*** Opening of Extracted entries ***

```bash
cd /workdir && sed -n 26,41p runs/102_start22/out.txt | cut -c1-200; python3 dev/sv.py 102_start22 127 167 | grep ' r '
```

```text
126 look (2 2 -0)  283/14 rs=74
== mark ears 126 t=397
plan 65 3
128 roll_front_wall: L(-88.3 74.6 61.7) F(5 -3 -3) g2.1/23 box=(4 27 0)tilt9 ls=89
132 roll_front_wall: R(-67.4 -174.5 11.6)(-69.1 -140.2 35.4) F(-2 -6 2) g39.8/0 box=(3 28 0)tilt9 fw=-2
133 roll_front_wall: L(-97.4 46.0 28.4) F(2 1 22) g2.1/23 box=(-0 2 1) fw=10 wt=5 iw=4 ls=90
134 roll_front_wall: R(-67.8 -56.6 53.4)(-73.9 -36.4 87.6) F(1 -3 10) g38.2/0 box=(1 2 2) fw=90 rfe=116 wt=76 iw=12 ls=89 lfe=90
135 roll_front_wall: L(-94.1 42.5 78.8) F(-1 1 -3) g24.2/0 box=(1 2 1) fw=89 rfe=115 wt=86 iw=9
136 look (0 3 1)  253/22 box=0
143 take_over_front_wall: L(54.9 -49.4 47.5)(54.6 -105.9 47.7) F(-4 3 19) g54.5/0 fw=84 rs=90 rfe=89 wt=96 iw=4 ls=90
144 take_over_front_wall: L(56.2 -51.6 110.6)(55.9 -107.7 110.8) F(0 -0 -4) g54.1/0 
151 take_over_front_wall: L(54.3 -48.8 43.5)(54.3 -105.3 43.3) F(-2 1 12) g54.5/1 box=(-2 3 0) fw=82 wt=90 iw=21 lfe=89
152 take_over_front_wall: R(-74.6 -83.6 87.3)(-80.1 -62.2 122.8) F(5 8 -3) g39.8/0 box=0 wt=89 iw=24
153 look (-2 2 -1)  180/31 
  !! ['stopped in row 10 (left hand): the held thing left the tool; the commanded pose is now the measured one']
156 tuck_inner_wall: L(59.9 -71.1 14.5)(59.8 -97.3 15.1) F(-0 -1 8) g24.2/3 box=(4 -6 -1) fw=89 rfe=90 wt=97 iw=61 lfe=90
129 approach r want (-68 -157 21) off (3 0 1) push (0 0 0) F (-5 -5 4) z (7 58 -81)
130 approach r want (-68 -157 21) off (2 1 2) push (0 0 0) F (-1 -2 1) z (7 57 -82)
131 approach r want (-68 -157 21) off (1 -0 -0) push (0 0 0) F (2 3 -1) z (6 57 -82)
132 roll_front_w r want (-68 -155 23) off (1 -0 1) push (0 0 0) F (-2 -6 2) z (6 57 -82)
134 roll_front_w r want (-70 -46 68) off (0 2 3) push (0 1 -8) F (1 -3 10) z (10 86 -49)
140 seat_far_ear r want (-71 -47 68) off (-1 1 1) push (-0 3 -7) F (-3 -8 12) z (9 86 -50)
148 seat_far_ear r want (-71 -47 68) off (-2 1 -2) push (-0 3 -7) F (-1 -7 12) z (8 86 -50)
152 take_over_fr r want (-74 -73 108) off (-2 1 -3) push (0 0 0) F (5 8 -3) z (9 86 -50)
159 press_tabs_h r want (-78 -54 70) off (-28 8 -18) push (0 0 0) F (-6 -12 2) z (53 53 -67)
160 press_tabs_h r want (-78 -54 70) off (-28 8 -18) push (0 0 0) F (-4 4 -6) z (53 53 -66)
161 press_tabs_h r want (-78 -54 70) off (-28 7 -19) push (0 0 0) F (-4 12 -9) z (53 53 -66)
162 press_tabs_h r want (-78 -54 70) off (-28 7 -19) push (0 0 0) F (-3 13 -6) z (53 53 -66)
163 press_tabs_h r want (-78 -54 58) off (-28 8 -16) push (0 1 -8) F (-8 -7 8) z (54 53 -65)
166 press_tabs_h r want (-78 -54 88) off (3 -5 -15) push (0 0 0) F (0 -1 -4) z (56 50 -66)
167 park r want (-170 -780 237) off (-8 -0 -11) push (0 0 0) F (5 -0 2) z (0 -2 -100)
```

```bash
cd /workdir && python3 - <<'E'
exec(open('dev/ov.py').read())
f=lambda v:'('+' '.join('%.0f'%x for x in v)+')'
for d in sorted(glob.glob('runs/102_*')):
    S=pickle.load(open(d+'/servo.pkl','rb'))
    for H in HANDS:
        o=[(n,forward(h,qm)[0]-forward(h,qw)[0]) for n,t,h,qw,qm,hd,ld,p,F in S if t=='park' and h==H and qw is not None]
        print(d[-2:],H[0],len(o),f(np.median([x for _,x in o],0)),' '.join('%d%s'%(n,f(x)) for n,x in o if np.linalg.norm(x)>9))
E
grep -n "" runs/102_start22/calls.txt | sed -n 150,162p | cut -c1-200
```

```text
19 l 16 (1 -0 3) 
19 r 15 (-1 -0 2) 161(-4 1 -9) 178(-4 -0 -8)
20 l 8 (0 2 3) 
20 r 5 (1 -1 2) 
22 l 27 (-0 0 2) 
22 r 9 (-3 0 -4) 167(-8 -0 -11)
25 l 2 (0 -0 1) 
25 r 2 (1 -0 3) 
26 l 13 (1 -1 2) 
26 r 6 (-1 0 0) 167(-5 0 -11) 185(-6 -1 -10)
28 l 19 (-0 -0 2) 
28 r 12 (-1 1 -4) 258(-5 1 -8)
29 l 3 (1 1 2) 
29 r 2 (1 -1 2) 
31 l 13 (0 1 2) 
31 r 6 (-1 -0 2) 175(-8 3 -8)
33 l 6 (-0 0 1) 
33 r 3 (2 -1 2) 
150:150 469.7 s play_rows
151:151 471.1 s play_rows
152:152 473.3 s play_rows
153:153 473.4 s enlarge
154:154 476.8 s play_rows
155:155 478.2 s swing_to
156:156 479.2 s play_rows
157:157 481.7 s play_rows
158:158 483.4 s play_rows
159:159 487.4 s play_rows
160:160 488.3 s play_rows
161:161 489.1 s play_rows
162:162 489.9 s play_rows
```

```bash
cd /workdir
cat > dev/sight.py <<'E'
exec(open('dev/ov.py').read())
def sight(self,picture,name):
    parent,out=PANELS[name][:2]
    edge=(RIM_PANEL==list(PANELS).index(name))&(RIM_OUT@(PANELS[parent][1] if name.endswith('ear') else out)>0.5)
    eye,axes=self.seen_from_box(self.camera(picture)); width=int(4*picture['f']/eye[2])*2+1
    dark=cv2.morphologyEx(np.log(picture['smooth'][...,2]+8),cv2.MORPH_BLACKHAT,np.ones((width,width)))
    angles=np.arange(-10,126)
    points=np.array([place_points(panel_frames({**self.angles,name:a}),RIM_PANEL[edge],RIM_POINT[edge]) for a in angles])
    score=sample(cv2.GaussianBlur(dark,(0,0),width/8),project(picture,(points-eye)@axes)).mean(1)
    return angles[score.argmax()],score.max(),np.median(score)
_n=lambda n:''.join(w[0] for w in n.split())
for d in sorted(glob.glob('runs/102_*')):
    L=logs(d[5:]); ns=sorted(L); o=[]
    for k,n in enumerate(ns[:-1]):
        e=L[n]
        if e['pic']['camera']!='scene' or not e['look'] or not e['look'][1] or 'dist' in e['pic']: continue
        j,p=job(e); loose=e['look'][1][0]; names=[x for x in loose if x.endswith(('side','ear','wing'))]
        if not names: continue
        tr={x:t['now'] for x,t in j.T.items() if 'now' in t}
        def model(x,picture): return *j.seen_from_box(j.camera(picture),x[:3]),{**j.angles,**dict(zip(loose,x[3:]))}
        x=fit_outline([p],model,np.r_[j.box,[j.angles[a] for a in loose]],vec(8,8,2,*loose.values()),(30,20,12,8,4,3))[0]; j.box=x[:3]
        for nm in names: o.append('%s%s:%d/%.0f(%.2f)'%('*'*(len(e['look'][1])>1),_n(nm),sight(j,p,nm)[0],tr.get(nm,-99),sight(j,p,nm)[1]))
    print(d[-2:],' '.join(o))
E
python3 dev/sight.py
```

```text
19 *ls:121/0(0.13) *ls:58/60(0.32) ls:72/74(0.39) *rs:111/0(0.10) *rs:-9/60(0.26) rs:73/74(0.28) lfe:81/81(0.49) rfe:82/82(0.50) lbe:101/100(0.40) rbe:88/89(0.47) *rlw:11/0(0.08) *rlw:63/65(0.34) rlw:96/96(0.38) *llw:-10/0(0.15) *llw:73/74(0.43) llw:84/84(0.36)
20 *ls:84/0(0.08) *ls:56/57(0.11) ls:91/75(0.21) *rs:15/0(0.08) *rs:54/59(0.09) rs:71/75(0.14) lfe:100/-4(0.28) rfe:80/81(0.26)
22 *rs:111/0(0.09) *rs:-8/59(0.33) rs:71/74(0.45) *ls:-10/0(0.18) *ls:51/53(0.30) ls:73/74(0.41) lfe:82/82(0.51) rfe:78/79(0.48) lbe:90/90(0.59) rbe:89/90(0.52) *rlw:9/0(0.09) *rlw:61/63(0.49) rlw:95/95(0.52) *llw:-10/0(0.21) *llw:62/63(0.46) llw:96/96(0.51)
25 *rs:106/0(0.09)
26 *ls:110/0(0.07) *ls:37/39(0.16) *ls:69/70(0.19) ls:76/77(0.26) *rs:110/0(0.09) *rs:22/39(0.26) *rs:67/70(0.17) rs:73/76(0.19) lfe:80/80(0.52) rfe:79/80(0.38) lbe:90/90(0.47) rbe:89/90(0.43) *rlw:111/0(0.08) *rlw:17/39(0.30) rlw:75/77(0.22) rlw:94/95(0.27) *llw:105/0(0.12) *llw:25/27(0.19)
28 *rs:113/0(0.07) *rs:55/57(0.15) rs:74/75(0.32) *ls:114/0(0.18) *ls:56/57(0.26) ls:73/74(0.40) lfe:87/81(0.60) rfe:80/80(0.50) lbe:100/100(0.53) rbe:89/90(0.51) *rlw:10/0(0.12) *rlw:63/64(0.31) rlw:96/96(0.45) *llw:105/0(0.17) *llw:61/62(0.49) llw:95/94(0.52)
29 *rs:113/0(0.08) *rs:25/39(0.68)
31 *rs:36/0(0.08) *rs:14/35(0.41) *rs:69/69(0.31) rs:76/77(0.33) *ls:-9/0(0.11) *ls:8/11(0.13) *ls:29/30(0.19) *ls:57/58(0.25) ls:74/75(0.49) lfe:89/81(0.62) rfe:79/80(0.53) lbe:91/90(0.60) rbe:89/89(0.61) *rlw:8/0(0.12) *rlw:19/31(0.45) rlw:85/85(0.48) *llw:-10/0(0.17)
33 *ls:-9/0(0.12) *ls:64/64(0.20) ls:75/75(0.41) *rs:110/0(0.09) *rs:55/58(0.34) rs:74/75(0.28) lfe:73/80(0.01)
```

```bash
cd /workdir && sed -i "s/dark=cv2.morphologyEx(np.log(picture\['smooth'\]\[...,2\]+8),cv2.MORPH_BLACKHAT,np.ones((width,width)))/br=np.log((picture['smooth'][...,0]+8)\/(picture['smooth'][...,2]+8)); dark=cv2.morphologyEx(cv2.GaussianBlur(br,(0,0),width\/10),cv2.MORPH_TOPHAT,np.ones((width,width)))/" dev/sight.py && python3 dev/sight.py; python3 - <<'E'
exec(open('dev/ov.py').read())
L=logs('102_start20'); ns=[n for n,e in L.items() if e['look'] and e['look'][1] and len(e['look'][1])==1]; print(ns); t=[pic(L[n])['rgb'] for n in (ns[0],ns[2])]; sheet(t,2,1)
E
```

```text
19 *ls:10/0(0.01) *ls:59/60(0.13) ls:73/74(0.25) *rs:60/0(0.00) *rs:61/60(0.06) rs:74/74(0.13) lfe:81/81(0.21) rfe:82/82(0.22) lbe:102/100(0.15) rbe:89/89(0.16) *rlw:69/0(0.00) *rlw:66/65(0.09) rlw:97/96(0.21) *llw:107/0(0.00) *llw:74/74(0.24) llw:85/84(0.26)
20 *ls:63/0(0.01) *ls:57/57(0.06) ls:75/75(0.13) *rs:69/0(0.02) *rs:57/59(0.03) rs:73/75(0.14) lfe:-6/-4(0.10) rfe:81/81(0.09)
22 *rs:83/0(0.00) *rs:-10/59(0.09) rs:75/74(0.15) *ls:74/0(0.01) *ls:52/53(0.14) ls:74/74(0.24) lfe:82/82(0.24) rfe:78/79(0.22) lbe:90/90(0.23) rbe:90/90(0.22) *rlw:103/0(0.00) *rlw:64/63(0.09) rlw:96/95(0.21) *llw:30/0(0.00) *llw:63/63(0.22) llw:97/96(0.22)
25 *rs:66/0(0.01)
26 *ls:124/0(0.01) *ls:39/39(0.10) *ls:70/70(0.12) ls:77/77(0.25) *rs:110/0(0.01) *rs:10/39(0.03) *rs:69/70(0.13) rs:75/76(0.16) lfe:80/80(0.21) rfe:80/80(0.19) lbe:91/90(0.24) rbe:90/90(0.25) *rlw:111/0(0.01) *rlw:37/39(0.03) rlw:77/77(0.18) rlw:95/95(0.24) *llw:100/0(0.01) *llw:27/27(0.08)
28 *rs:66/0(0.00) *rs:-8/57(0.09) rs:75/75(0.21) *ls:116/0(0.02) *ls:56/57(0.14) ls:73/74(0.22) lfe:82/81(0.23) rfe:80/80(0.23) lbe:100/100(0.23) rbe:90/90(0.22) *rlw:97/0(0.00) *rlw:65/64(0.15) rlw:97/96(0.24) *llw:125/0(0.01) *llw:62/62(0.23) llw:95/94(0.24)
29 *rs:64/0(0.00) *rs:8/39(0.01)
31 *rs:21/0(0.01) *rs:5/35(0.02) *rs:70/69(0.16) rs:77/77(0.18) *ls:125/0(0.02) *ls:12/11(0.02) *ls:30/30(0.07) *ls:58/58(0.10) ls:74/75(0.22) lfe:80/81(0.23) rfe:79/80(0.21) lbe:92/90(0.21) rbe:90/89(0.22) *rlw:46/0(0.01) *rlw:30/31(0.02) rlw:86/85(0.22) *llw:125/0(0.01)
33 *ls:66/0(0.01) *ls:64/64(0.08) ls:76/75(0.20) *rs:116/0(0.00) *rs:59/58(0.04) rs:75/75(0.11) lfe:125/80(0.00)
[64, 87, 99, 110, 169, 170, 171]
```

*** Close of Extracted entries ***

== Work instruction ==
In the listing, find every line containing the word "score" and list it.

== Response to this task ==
    score=sample(cv2.GaussianBlur(dark,(0,0),width/8),project(picture,(points-eye)@axes)).mean(1)
    return angles[score.argmax()],score.max(),np.median(score)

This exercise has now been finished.